I want to tell him but then I feel like if I tell him that would be like betraying my sister. At the end of the day she’s still my sister and my loyalty should be with her, that whole blood is thicker than water saying and all, but Luca has been my friend for so long and I can tell that he totally loves her so I feel like if I have to say something to him. What kind of friend would I be if I kept the truth from him? If I was dating a guy and he was cheating on me I think I would want someone to tell me.
I was conflicted so I went to the one person I knew I could turn to for help.
Kaleb is a wonderful big brother and since he moved to San Myshuno I haven’t been able to talk to him as often as I would like. When he came home for a visit I told him what was going on. Thankfully, he’s not one of those big brothers who fly off the handle at the mere mention of his sister having woohoo. That’s what I love about him. He’s so calm and rational and always gives the best advice.
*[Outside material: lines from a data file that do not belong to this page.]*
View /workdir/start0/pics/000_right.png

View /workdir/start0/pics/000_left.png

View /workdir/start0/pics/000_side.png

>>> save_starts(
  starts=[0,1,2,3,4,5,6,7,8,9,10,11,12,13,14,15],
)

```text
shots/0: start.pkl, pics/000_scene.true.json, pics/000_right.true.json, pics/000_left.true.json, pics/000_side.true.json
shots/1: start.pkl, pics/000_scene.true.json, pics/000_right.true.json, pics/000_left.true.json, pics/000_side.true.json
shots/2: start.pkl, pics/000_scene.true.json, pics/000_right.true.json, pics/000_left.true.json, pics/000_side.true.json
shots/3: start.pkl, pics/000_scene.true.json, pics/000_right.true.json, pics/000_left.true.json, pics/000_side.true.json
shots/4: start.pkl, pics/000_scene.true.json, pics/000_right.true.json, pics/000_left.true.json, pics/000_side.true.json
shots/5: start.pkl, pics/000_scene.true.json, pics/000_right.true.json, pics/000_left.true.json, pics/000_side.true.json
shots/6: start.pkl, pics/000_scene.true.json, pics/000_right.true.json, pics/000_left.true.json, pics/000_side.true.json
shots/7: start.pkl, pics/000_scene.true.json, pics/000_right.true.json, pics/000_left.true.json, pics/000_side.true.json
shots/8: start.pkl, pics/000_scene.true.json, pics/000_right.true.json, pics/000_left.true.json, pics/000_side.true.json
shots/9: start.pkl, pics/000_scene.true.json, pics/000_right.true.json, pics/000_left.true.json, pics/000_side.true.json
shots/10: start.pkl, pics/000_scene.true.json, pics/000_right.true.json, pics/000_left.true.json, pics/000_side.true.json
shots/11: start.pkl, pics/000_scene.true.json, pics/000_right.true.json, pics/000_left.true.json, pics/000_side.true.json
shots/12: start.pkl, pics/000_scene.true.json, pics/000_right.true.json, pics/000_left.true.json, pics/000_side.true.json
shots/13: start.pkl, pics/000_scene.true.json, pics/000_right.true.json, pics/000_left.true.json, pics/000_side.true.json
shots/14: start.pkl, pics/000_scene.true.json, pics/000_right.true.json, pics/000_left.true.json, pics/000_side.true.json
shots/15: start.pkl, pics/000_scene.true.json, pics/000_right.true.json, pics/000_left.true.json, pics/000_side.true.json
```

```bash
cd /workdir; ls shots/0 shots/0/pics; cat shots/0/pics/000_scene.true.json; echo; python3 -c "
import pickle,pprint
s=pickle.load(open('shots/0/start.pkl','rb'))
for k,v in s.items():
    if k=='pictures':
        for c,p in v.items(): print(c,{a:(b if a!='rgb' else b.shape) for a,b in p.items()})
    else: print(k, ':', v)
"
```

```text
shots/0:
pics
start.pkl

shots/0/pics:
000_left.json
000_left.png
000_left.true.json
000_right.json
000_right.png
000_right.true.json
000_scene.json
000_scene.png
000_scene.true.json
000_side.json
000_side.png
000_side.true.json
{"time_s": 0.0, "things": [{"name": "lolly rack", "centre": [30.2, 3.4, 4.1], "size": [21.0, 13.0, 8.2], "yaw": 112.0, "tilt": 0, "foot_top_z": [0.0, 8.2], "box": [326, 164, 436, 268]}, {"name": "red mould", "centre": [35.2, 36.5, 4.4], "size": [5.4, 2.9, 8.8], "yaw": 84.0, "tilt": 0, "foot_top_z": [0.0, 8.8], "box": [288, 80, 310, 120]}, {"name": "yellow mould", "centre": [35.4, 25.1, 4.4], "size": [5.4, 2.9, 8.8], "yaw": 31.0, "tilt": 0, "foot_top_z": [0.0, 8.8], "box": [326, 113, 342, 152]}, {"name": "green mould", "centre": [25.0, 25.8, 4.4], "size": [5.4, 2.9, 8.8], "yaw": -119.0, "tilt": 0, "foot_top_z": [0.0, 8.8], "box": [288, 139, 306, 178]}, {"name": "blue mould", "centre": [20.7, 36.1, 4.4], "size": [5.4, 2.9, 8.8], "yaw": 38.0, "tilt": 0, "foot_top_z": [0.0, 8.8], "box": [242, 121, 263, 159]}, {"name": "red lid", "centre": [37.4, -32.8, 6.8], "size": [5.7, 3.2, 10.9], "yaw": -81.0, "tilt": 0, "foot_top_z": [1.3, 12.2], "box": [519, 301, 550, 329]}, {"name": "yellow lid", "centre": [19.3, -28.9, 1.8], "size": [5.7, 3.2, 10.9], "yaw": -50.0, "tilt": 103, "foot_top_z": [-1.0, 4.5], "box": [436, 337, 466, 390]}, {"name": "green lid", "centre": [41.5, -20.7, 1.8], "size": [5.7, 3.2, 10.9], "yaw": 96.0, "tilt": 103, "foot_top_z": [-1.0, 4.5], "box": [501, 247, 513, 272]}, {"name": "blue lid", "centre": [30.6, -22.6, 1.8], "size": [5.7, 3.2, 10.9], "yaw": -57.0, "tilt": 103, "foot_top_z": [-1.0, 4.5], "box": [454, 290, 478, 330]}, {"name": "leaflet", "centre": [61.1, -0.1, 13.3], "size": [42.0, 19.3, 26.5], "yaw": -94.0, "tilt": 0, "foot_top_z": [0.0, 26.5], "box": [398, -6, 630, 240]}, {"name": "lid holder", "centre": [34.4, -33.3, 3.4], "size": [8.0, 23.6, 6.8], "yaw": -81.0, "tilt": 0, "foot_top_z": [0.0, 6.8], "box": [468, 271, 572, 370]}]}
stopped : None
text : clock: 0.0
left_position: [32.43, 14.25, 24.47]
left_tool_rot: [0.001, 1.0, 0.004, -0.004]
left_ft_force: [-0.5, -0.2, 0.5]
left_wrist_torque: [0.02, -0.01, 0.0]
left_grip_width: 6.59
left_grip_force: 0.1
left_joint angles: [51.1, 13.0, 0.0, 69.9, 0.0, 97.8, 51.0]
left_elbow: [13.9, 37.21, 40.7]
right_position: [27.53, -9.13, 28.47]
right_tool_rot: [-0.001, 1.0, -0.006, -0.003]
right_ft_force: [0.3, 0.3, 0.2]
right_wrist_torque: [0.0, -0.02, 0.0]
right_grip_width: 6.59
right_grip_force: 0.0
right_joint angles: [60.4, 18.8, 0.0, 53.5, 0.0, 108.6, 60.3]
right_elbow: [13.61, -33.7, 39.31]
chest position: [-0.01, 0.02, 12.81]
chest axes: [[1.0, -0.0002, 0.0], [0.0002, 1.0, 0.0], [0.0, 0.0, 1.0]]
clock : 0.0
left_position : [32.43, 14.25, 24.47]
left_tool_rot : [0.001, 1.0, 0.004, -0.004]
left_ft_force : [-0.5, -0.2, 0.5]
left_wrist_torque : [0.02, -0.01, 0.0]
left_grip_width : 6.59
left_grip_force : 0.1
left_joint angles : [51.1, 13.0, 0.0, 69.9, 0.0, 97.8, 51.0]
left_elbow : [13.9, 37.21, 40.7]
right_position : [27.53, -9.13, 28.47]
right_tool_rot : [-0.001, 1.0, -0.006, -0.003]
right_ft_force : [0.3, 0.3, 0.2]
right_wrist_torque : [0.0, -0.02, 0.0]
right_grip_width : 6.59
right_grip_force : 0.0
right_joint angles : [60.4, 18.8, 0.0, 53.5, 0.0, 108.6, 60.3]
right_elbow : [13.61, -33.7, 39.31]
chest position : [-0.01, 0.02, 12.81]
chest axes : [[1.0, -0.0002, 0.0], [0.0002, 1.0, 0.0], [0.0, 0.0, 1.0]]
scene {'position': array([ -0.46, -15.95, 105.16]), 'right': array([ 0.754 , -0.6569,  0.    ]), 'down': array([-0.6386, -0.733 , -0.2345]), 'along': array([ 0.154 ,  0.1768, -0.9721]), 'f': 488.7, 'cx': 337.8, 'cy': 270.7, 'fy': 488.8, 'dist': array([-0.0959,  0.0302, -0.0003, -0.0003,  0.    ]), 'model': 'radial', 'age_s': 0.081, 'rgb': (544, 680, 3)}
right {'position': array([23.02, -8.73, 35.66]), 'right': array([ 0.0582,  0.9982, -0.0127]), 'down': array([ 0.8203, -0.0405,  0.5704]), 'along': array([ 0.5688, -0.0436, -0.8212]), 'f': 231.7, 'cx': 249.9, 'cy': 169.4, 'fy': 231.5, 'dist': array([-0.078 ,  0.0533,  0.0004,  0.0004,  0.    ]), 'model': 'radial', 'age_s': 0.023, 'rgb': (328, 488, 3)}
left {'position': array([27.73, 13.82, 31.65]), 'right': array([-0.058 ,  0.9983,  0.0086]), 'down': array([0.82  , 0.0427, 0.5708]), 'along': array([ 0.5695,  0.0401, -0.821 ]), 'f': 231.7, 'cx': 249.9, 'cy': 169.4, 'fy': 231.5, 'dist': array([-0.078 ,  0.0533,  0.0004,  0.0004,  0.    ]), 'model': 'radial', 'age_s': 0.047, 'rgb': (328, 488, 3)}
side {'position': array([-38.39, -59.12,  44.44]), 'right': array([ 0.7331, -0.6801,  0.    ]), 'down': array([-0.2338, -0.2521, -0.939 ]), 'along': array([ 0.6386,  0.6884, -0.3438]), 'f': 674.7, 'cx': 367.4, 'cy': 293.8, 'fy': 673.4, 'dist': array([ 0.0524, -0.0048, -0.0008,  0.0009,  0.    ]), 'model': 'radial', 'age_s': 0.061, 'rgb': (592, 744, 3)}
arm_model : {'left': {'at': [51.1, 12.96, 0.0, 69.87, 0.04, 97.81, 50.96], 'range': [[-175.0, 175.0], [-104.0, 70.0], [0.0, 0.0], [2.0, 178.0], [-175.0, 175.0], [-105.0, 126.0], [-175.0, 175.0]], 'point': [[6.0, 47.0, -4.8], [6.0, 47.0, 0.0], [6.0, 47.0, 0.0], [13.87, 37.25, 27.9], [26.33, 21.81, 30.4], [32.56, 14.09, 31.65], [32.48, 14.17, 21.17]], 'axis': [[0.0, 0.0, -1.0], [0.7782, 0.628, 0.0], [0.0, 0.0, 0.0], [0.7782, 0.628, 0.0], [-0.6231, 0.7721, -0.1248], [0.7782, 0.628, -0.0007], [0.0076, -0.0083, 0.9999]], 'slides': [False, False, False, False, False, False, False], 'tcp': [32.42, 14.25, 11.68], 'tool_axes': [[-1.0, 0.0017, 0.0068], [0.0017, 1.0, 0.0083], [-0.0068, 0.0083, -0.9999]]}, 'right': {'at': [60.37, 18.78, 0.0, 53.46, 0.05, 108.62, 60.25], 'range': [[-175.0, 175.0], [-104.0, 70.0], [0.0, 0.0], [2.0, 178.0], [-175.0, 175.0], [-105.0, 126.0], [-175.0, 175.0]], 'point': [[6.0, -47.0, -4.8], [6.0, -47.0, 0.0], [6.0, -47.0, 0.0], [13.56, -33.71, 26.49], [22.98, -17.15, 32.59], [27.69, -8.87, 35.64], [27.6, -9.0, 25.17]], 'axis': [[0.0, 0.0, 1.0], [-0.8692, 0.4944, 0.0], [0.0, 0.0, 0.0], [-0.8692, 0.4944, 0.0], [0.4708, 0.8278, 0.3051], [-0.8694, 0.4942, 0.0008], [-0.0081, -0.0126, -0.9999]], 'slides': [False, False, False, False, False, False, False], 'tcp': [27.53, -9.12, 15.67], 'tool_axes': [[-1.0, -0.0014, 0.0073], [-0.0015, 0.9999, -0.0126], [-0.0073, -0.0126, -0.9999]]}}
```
He told me that the best thing to do would be to talk to Lyra and convince her to stop screwing around on Luca and tell him the truth. Well, he used more eloquent words than that but that was the point and he was right.
I had to talk to Lyra and get her to confess to Luca. Not only would that ease my conscience but it will also help both of them in the long run. I mean, she clearly doesn’t love him so why waste her time? And the longer she continues to string him along the worse he will feel when she inevitably breaks his heart.